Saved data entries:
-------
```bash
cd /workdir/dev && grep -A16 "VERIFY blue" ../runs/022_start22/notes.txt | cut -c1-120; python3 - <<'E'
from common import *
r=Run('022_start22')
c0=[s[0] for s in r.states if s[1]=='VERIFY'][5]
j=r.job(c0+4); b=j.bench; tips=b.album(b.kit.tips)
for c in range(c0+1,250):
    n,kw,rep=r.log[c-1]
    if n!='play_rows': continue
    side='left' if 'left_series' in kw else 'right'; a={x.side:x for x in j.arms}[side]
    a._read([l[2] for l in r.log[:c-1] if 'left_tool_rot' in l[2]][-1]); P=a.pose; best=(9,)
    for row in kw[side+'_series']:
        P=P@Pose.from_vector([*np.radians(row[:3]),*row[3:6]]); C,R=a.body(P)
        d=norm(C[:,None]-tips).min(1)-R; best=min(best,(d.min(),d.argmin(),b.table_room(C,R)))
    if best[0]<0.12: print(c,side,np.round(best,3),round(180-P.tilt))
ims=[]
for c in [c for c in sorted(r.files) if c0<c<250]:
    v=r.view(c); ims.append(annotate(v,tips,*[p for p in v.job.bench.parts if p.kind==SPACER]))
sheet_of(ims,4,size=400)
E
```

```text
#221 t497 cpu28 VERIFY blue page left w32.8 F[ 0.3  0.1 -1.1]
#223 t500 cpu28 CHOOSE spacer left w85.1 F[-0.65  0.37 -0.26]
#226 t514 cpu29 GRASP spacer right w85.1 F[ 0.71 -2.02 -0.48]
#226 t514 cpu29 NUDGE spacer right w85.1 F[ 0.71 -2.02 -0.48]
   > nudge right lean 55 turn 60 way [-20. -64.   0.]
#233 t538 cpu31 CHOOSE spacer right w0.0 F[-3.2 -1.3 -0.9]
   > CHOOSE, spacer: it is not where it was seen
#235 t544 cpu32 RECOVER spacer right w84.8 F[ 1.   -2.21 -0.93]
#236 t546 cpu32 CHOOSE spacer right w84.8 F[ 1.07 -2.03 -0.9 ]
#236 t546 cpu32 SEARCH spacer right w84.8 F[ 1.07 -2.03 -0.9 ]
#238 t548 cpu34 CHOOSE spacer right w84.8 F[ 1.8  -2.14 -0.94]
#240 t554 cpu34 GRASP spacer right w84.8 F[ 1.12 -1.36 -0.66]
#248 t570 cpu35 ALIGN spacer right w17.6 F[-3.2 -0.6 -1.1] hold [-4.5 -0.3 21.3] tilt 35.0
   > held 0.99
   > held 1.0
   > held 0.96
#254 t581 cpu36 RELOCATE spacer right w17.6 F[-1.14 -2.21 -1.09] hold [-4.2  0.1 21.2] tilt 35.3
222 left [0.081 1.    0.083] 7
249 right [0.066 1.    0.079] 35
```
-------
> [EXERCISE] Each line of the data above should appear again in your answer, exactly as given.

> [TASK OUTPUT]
```bash
cd /workdir/dev && grep -A16 "VERIFY blue" ../runs/022_start22/notes.txt | cut -c1-120; python3 - <<'E'
from common import *
r=Run('022_start22')
c0=[s[0] for s in r.states if s[1]=='VERIFY'][5]
j=r.job(c0+4); b=j.bench; tips=b.album(b.kit.tips)
for c in range(c0+1,250):
    n,kw,rep=r.log[c-1]
    if n!='play_rows': continue
    side='left' if 'left_series' in kw else 'right'; a={x.side:x for x in j.arms}[side]
    a._read([l[2] for l in r.log[:c-1] if 'left_tool_rot' in l[2]][-1]); P=a.pose; best=(9,)
    for row in kw[side+'_series']:
        P=P@Pose.from_vector([*np.radians(row[:3]),*row[3:6]]); C,R=a.body(P)
        d=norm(C[:,None]-tips).min(1)-R; best=min(best,(d.min(),d.argmin(),b.table_room(C,R)))
    if best[0]<0.12: print(c,side,np.round(best,3),round(180-P.tilt))
ims=[]
for c in [c for c in sorted(r.files) if c0<c<250]:
    v=r.view(c); ims.append(annotate(v,tips,*[p for p in v.job.bench.parts if p.kind==SPACER]))
sheet_of(ims,4,size=400)
E
```

```text
#221 t497 cpu28 VERIFY blue page left w32.8 F[ 0.3  0.1 -1.1]
#223 t500 cpu28 CHOOSE spacer left w85.1 F[-0.65  0.37 -0.26]
#226 t514 cpu29 GRASP spacer right w85.1 F[ 0.71 -2.02 -0.48]
#226 t514 cpu29 NUDGE spacer right w85.1 F[ 0.71 -2.02 -0.48]
   > nudge right lean 55 turn 60 way [-20. -64.   0.]
#233 t538 cpu31 CHOOSE spacer right w0.0 F[-3.2 -1.3 -0.9]
   > CHOOSE, spacer: it is not where it was seen
#235 t544 cpu32 RECOVER spacer right w84.8 F[ 1.   -2.21 -0.93]
#236 t546 cpu32 CHOOSE spacer right w84.8 F[ 1.07 -2.03 -0.9 ]
#236 t546 cpu32 SEARCH spacer right w84.8 F[ 1.07 -2.03 -0.9 ]
#238 t548 cpu34 CHOOSE spacer right w84.8 F[ 1.8  -2.14 -0.94]
#240 t554 cpu34 GRASP spacer right w84.8 F[ 1.12 -1.36 -0.66]
#248 t570 cpu35 ALIGN spacer right w17.6 F[-3.2 -0.6 -1.1] hold [-4.5 -0.3 21.3] tilt 35.0
   > held 0.99
   > held 1.0
   > held 0.96
#254 t581 cpu36 RELOCATE spacer right w17.6 F[-1.14 -2.21 -1.09] hold [-4.2  0.1 21.2] tilt 35.3
222 left [0.081 1.    0.083] 7
249 right [0.066 1.    0.079] 35
```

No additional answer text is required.